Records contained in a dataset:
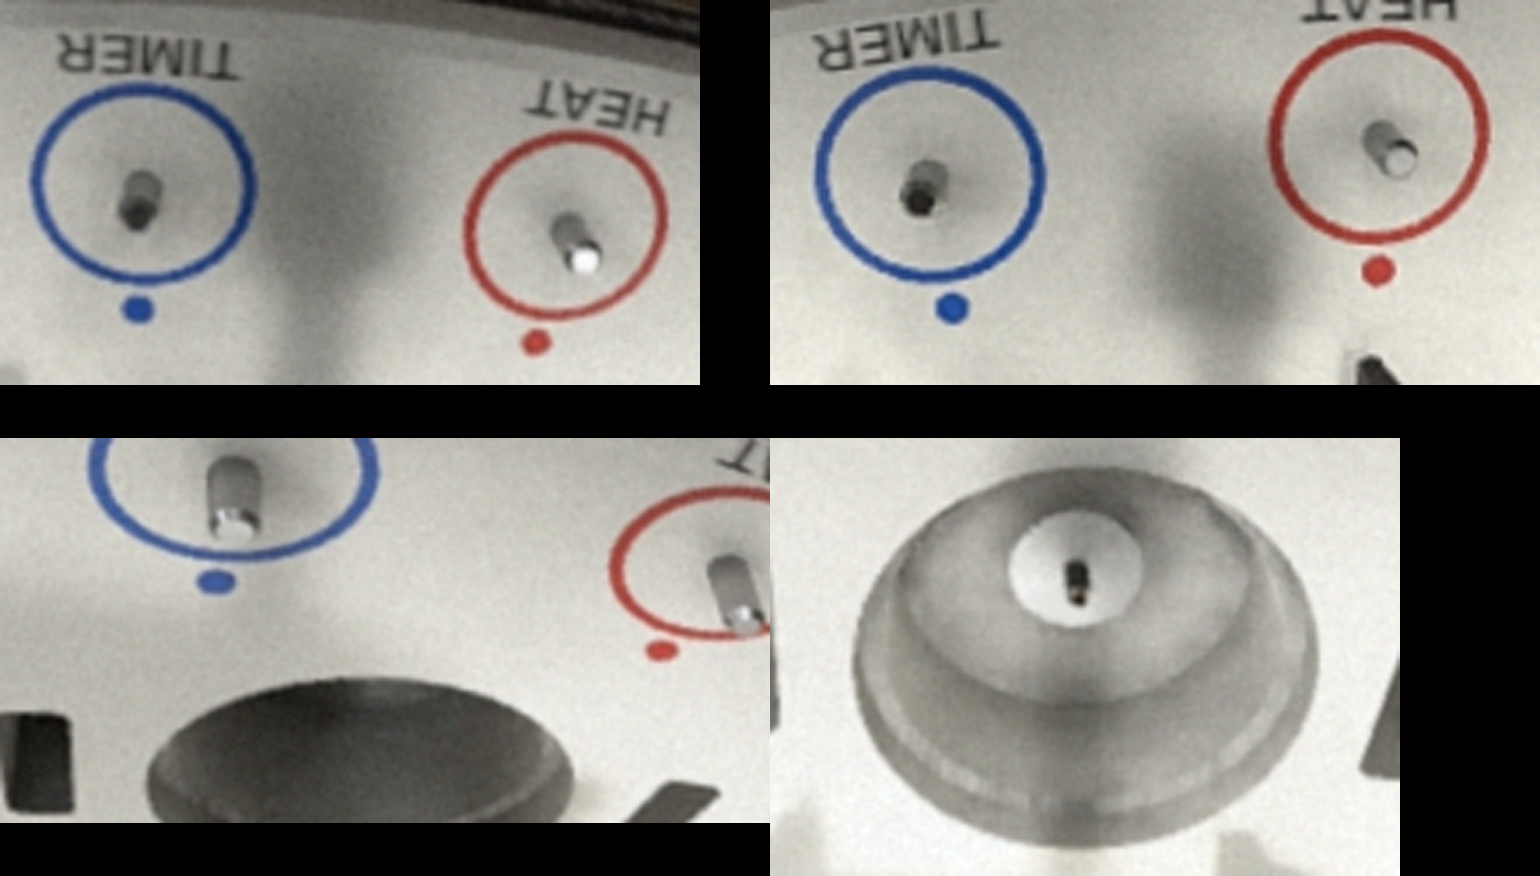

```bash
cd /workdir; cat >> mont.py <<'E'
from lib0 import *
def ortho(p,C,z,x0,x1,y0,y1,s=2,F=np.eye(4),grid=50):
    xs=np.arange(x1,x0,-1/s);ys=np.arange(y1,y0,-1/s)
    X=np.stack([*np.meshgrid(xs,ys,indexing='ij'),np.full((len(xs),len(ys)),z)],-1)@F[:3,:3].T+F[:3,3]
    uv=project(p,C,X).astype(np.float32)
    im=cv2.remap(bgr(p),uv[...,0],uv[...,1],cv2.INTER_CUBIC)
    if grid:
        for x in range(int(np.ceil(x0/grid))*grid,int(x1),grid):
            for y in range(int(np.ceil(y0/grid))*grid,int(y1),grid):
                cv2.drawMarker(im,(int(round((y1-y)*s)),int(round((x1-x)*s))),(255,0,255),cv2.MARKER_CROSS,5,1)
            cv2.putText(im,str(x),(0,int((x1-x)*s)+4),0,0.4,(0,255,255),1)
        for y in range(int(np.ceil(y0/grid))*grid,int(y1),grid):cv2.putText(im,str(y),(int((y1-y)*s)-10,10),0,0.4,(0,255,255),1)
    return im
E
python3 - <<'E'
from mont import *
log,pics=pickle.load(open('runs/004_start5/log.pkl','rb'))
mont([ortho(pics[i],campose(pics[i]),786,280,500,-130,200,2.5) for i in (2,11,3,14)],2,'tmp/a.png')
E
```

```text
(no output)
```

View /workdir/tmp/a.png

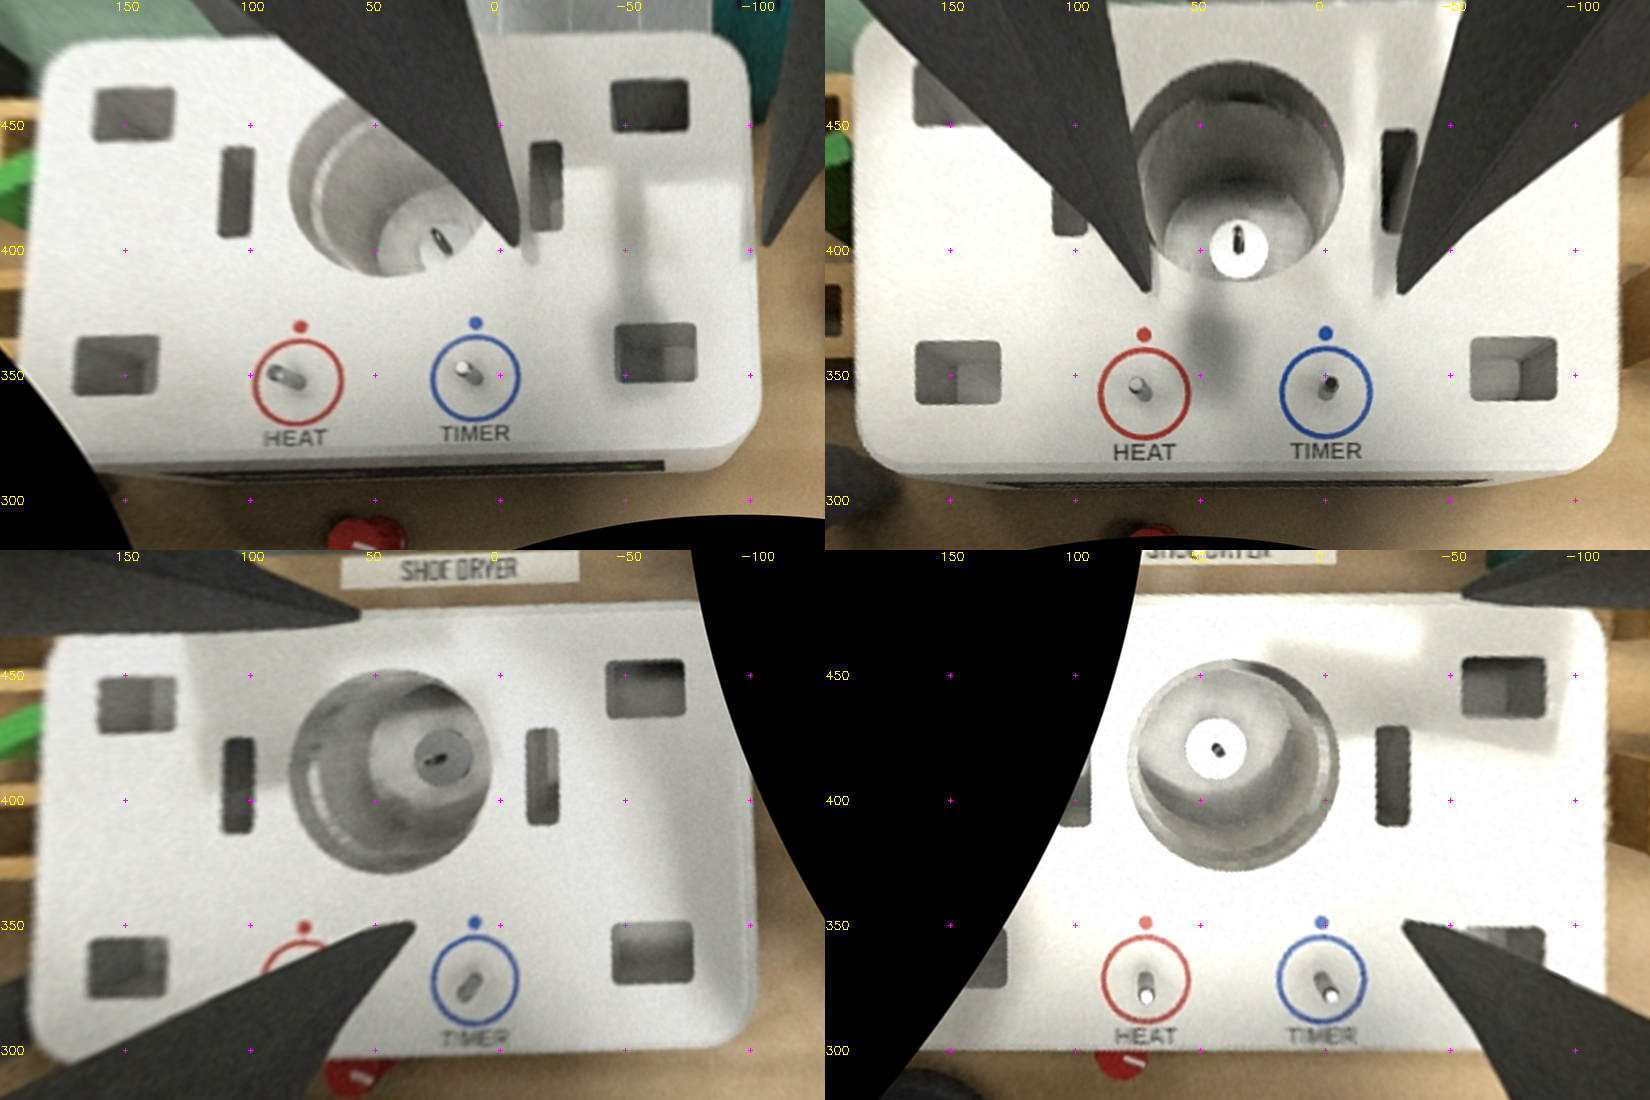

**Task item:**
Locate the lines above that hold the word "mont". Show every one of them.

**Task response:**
cd /workdir; cat >> mont.py <<'E'
from mont import *
mont([ortho(pics[i],campose(pics[i]),786,280,500,-130,200,2.5) for i in (2,11,3,14)],2,'tmp/a.png')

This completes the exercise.